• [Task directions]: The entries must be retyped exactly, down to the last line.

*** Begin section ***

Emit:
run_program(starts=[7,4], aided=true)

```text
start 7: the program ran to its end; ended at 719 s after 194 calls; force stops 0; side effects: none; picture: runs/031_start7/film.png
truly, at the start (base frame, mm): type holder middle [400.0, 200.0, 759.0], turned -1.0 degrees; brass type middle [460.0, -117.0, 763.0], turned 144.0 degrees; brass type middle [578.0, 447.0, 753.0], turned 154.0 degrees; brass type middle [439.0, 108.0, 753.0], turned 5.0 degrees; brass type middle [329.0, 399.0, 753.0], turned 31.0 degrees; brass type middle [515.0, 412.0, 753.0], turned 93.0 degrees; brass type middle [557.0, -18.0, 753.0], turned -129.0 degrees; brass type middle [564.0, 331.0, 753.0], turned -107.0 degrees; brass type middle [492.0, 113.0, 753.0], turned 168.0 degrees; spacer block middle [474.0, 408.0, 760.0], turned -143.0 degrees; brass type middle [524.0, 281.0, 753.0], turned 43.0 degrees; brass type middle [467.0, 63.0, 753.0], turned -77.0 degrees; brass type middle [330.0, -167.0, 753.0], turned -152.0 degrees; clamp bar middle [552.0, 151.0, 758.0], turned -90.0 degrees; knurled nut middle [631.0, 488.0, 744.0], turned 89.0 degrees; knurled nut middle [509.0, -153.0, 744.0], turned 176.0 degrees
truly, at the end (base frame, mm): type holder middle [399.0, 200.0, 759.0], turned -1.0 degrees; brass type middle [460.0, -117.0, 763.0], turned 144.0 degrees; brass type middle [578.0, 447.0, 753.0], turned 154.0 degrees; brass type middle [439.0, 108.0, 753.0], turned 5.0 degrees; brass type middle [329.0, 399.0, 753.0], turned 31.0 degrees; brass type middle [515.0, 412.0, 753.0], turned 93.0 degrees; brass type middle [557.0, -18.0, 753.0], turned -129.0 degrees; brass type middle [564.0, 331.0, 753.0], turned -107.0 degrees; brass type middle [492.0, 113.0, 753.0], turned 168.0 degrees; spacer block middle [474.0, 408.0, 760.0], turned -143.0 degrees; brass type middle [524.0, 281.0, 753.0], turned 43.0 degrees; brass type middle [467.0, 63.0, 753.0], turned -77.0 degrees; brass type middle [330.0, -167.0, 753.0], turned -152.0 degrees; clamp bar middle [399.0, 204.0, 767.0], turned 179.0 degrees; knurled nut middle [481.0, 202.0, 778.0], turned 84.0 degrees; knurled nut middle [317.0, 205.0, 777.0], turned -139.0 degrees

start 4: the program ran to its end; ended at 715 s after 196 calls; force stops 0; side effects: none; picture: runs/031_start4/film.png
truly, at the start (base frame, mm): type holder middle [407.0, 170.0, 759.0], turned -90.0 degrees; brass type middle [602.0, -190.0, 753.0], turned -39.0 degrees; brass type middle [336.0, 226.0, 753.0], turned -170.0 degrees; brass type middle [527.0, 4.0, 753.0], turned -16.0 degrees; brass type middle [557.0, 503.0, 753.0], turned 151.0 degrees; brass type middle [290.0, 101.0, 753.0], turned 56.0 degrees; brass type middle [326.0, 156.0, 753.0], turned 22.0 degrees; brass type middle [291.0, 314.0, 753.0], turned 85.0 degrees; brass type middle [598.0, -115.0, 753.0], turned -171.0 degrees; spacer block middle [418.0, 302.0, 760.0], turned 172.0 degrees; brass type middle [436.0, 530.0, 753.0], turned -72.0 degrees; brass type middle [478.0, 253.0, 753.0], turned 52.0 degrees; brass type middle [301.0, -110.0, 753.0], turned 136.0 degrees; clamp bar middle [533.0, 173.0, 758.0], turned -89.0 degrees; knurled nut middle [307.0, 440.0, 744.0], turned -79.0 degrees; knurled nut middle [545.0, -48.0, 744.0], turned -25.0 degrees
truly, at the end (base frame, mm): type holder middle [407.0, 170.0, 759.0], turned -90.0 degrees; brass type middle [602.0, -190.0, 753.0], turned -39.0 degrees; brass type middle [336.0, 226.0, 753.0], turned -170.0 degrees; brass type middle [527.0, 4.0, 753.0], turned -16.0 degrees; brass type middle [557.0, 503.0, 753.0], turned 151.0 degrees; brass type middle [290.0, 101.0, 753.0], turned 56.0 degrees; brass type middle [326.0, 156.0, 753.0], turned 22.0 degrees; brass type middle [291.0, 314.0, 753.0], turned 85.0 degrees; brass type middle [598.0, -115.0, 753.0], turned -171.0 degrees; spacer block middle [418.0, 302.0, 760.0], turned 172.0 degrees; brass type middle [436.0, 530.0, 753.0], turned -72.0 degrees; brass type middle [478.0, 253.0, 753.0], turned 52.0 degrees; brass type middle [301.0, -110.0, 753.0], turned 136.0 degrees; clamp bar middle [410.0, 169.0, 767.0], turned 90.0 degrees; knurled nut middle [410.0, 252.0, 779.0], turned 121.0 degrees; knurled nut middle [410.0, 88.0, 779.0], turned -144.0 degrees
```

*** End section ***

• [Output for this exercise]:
Emit:
run_program(starts=[7,4], aided=true)

```text
start 7: the program ran to its end; ended at 719 s after 194 calls; force stops 0; side effects: none; picture: runs/031_start7/film.png
truly, at the start (base frame, mm): type holder middle [400.0, 200.0, 759.0], turned -1.0 degrees; brass type middle [460.0, -117.0, 763.0], turned 144.0 degrees; brass type middle [578.0, 447.0, 753.0], turned 154.0 degrees; brass type middle [439.0, 108.0, 753.0], turned 5.0 degrees; brass type middle [329.0, 399.0, 753.0], turned 31.0 degrees; brass type middle [515.0, 412.0, 753.0], turned 93.0 degrees; brass type middle [557.0, -18.0, 753.0], turned -129.0 degrees; brass type middle [564.0, 331.0, 753.0], turned -107.0 degrees; brass type middle [492.0, 113.0, 753.0], turned 168.0 degrees; spacer block middle [474.0, 408.0, 760.0], turned -143.0 degrees; brass type middle [524.0, 281.0, 753.0], turned 43.0 degrees; brass type middle [467.0, 63.0, 753.0], turned -77.0 degrees; brass type middle [330.0, -167.0, 753.0], turned -152.0 degrees; clamp bar middle [552.0, 151.0, 758.0], turned -90.0 degrees; knurled nut middle [631.0, 488.0, 744.0], turned 89.0 degrees; knurled nut middle [509.0, -153.0, 744.0], turned 176.0 degrees
truly, at the end (base frame, mm): type holder middle [399.0, 200.0, 759.0], turned -1.0 degrees; brass type middle [460.0, -117.0, 763.0], turned 144.0 degrees; brass type middle [578.0, 447.0, 753.0], turned 154.0 degrees; brass type middle [439.0, 108.0, 753.0], turned 5.0 degrees; brass type middle [329.0, 399.0, 753.0], turned 31.0 degrees; brass type middle [515.0, 412.0, 753.0], turned 93.0 degrees; brass type middle [557.0, -18.0, 753.0], turned -129.0 degrees; brass type middle [564.0, 331.0, 753.0], turned -107.0 degrees; brass type middle [492.0, 113.0, 753.0], turned 168.0 degrees; spacer block middle [474.0, 408.0, 760.0], turned -143.0 degrees; brass type middle [524.0, 281.0, 753.0], turned 43.0 degrees; brass type middle [467.0, 63.0, 753.0], turned -77.0 degrees; brass type middle [330.0, -167.0, 753.0], turned -152.0 degrees; clamp bar middle [399.0, 204.0, 767.0], turned 179.0 degrees; knurled nut middle [481.0, 202.0, 778.0], turned 84.0 degrees; knurled nut middle [317.0, 205.0, 777.0], turned -139.0 degrees

start 4: the program ran to its end; ended at 715 s after 196 calls; force stops 0; side effects: none; picture: runs/031_start4/film.png
truly, at the start (base frame, mm): type holder middle [407.0, 170.0, 759.0], turned -90.0 degrees; brass type middle [602.0, -190.0, 753.0], turned -39.0 degrees; brass type middle [336.0, 226.0, 753.0], turned -170.0 degrees; brass type middle [527.0, 4.0, 753.0], turned -16.0 degrees; brass type middle [557.0, 503.0, 753.0], turned 151.0 degrees; brass type middle [290.0, 101.0, 753.0], turned 56.0 degrees; brass type middle [326.0, 156.0, 753.0], turned 22.0 degrees; brass type middle [291.0, 314.0, 753.0], turned 85.0 degrees; brass type middle [598.0, -115.0, 753.0], turned -171.0 degrees; spacer block middle [418.0, 302.0, 760.0], turned 172.0 degrees; brass type middle [436.0, 530.0, 753.0], turned -72.0 degrees; brass type middle [478.0, 253.0, 753.0], turned 52.0 degrees; brass type middle [301.0, -110.0, 753.0], turned 136.0 degrees; clamp bar middle [533.0, 173.0, 758.0], turned -89.0 degrees; knurled nut middle [307.0, 440.0, 744.0], turned -79.0 degrees; knurled nut middle [545.0, -48.0, 744.0], turned -25.0 degrees
truly, at the end (base frame, mm): type holder middle [407.0, 170.0, 759.0], turned -90.0 degrees; brass type middle [602.0, -190.0, 753.0], turned -39.0 degrees; brass type middle [336.0, 226.0, 753.0], turned -170.0 degrees; brass type middle [527.0, 4.0, 753.0], turned -16.0 degrees; brass type middle [557.0, 503.0, 753.0], turned 151.0 degrees; brass type middle [290.0, 101.0, 753.0], turned 56.0 degrees; brass type middle [326.0, 156.0, 753.0], turned 22.0 degrees; brass type middle [291.0, 314.0, 753.0], turned 85.0 degrees; brass type middle [598.0, -115.0, 753.0], turned -171.0 degrees; spacer block middle [418.0, 302.0, 760.0], turned 172.0 degrees; brass type middle [436.0, 530.0, 753.0], turned -72.0 degrees; brass type middle [478.0, 253.0, 753.0], turned 52.0 degrees; brass type middle [301.0, -110.0, 753.0], turned 136.0 degrees; clamp bar middle [410.0, 169.0, 767.0], turned 90.0 degrees; knurled nut middle [410.0, 252.0, 779.0], turned 121.0 degrees; knurled nut middle [410.0, 88.0, 779.0], turned -144.0 degrees
```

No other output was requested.